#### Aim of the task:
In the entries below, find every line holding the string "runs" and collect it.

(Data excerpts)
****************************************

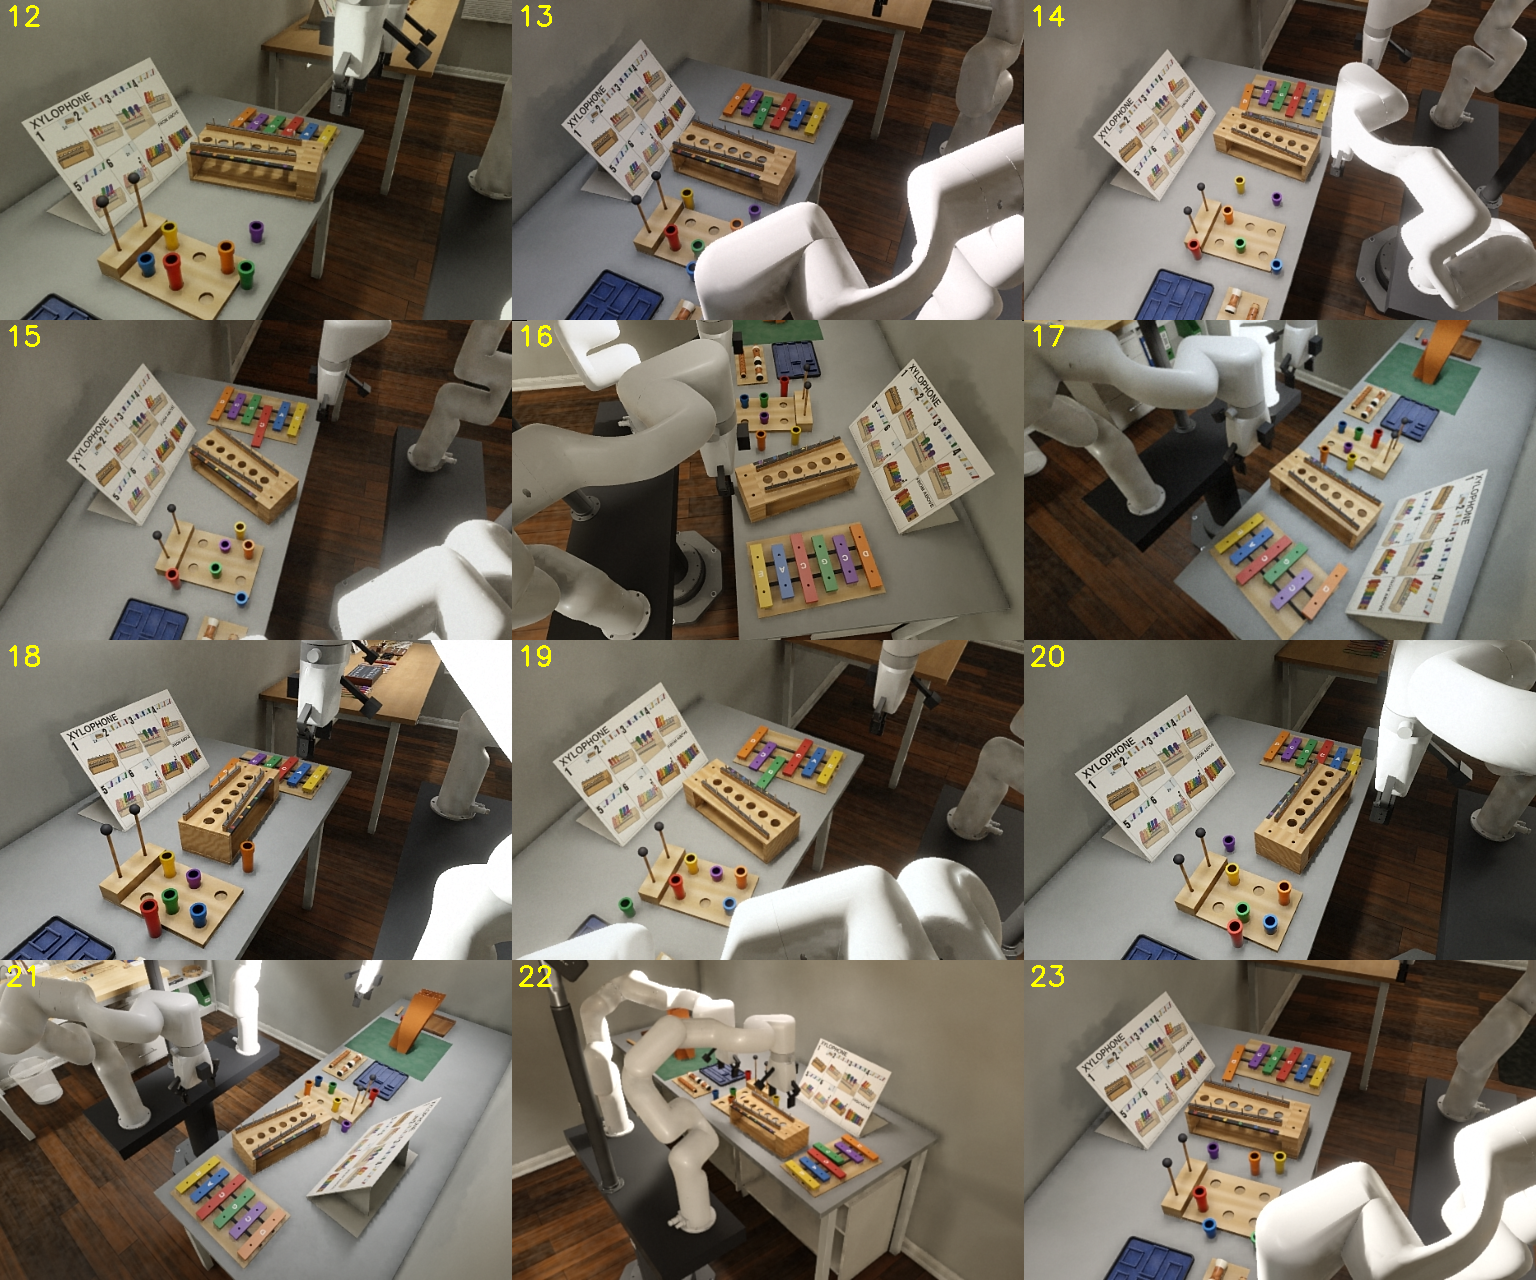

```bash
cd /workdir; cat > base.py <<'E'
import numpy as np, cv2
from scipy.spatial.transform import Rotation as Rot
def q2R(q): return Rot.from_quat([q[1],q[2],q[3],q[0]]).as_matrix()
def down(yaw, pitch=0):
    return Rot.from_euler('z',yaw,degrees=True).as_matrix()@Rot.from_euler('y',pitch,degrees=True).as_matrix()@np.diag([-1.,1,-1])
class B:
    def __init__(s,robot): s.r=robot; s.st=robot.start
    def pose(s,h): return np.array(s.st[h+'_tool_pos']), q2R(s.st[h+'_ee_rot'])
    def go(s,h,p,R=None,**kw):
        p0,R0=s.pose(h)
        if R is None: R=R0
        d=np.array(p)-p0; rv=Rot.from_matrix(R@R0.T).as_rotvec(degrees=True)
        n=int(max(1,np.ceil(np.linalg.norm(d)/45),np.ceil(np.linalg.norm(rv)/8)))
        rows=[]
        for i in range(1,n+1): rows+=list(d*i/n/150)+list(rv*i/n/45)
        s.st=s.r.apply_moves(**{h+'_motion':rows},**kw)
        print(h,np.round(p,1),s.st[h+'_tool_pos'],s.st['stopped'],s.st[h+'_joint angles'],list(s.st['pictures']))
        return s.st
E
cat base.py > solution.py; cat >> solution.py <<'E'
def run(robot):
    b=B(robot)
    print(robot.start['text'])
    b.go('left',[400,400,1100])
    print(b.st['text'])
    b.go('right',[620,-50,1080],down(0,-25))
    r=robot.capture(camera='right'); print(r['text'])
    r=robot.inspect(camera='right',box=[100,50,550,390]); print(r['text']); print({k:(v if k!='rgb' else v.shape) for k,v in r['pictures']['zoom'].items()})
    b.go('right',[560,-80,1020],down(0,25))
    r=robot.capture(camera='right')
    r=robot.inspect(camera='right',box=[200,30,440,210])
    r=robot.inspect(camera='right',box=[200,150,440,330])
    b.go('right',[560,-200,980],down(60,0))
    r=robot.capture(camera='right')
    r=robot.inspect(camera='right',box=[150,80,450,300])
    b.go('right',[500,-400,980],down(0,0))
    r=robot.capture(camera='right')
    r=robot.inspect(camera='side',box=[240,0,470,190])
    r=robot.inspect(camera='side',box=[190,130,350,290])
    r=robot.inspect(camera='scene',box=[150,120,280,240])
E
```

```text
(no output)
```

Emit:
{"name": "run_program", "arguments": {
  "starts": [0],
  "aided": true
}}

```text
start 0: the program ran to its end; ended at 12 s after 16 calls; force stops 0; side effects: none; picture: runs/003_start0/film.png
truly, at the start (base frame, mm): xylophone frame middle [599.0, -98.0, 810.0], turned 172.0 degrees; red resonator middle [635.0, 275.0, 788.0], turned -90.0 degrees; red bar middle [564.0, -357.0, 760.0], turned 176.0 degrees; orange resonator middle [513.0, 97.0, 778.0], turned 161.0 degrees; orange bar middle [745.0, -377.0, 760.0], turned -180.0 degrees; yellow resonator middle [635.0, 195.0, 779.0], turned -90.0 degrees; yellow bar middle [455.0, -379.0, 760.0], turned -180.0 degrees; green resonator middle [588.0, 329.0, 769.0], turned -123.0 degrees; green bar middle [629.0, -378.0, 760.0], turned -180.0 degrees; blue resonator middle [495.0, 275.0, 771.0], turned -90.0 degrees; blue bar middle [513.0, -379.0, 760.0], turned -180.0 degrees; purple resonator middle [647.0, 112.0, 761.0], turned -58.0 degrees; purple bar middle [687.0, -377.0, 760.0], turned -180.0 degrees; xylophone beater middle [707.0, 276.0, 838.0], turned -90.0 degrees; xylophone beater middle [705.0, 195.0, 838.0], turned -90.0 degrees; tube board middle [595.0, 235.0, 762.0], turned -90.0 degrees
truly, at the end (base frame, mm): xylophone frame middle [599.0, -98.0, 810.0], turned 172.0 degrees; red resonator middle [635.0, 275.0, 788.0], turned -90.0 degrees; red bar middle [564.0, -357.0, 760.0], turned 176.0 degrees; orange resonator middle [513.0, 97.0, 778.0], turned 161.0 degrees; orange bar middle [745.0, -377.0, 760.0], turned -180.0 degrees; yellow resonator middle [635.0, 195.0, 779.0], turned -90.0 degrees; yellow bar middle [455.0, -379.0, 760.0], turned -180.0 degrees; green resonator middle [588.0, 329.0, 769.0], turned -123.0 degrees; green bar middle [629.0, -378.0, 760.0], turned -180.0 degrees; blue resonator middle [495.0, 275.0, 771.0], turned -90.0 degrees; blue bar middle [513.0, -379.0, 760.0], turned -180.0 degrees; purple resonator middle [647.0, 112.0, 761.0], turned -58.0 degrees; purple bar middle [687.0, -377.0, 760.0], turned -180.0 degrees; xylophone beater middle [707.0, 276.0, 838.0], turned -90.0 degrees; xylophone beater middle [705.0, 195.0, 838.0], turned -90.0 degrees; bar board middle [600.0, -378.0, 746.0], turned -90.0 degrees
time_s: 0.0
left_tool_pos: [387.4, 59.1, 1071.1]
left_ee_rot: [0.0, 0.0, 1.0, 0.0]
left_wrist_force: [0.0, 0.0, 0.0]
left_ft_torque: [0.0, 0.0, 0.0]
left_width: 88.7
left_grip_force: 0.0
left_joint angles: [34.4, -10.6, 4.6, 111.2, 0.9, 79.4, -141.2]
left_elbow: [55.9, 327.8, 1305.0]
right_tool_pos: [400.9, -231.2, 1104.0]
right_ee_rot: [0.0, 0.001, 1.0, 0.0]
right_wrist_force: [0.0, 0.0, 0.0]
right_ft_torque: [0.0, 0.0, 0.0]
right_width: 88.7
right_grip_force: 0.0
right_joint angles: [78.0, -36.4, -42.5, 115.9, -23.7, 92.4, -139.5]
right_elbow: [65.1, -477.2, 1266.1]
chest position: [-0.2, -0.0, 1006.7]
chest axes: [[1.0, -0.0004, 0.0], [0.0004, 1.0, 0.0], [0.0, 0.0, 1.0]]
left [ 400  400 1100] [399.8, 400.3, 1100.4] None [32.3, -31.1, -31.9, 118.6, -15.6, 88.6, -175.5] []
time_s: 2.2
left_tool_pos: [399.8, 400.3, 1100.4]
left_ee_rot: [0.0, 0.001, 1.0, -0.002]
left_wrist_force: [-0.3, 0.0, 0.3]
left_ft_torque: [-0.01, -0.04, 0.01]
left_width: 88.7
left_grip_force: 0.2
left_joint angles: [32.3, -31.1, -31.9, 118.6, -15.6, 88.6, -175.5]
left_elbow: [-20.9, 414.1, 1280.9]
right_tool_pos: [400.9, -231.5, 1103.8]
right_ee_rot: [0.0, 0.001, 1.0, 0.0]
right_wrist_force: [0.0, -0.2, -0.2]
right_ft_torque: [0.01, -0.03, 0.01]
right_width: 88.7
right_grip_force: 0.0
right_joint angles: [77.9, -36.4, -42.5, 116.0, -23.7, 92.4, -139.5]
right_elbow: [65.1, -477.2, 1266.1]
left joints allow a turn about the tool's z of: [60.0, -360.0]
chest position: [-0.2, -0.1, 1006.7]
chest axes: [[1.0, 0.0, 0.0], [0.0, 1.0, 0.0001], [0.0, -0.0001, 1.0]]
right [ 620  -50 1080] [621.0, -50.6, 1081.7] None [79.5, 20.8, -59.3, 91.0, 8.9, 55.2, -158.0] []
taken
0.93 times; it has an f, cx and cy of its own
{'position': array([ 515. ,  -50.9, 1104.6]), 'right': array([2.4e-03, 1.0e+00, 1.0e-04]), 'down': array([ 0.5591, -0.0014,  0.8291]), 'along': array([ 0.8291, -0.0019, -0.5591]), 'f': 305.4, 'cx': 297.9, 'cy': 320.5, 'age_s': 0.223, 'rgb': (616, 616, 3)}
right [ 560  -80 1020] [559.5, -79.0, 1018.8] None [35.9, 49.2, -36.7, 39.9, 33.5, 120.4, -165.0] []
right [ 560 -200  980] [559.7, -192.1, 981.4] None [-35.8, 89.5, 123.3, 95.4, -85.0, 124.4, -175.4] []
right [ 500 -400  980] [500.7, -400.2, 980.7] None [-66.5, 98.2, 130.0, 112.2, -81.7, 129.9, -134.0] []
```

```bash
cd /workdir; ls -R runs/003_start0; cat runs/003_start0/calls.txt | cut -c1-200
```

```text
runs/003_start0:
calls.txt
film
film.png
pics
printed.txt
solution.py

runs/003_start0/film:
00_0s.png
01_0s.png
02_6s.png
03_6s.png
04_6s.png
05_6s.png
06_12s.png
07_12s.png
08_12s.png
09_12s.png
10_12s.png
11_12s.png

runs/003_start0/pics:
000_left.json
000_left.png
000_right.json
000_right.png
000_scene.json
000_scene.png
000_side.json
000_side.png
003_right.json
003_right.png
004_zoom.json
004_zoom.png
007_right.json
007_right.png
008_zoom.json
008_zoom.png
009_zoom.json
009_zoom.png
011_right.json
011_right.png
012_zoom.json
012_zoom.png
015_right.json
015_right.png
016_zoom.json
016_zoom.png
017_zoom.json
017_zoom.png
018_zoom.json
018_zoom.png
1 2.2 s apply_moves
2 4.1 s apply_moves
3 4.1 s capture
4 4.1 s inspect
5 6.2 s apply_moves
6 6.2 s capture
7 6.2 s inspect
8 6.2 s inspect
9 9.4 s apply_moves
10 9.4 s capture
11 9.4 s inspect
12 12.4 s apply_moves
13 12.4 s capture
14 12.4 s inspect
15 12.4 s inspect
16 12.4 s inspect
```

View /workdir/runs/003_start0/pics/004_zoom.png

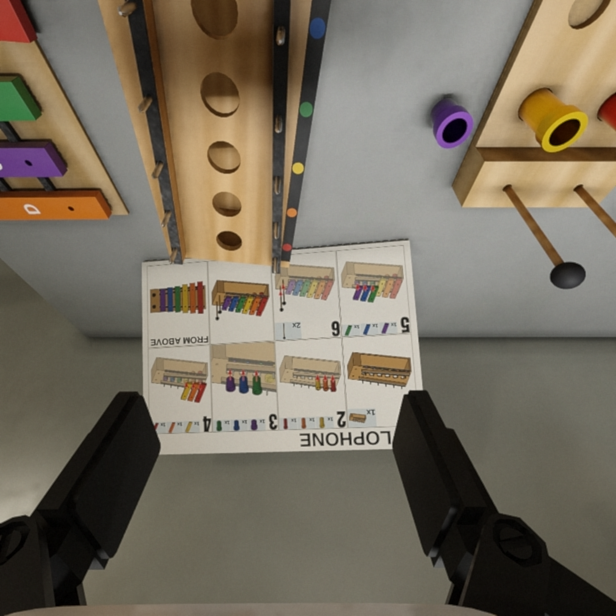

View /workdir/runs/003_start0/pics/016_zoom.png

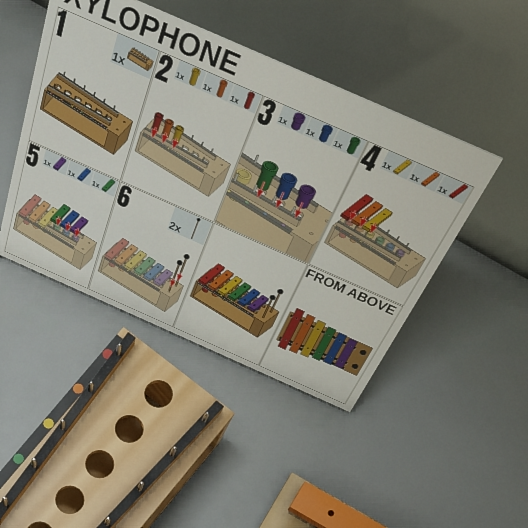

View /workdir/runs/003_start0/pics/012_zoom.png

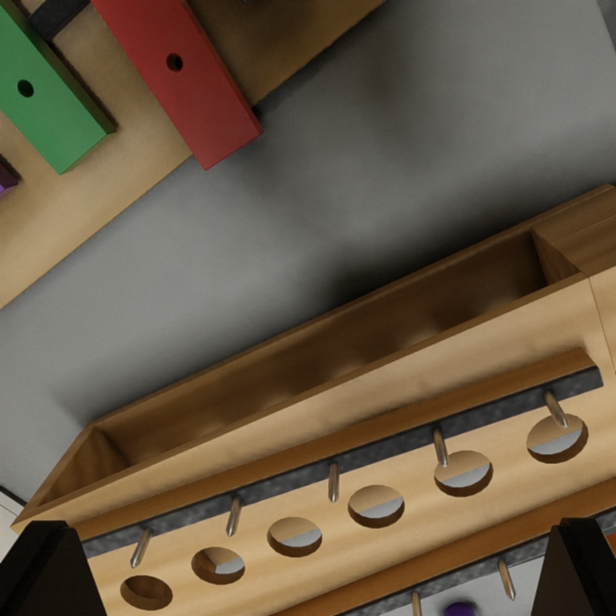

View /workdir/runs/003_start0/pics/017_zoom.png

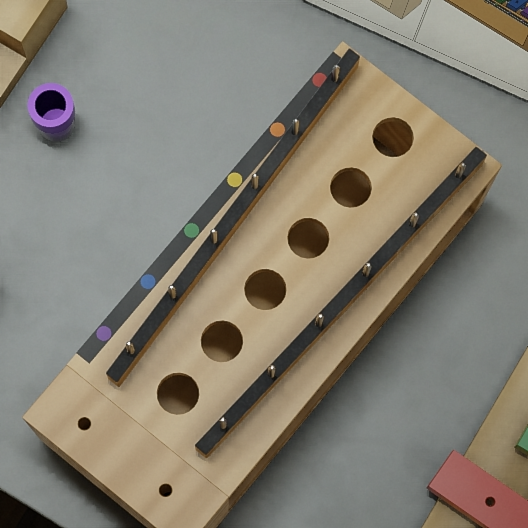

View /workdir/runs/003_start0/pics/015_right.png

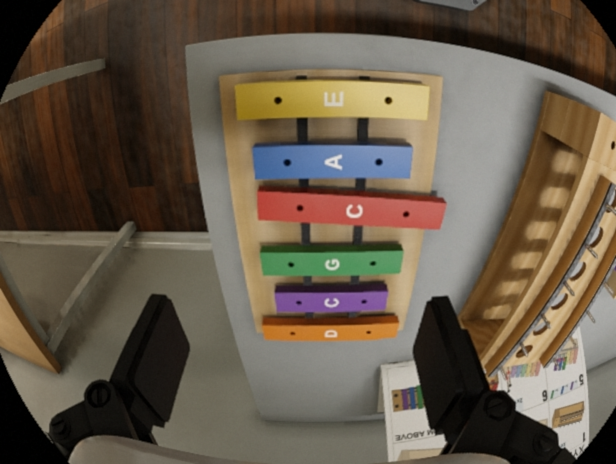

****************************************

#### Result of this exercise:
start 0: the program ran to its end; ended at 12 s after 16 calls; force stops 0; side effects: none; picture: runs/003_start0/film.png
cd /workdir; ls -R runs/003_start0; cat runs/003_start0/calls.txt | cut -c1-200
runs/003_start0:
runs/003_start0/film:
runs/003_start0/pics:
View /workdir/runs/003_start0/pics/004_zoom.png
View /workdir/runs/003_start0/pics/016_zoom.png
View /workdir/runs/003_start0/pics/012_zoom.png
View /workdir/runs/003_start0/pics/017_zoom.png
View /workdir/runs/003_start0/pics/015_right.png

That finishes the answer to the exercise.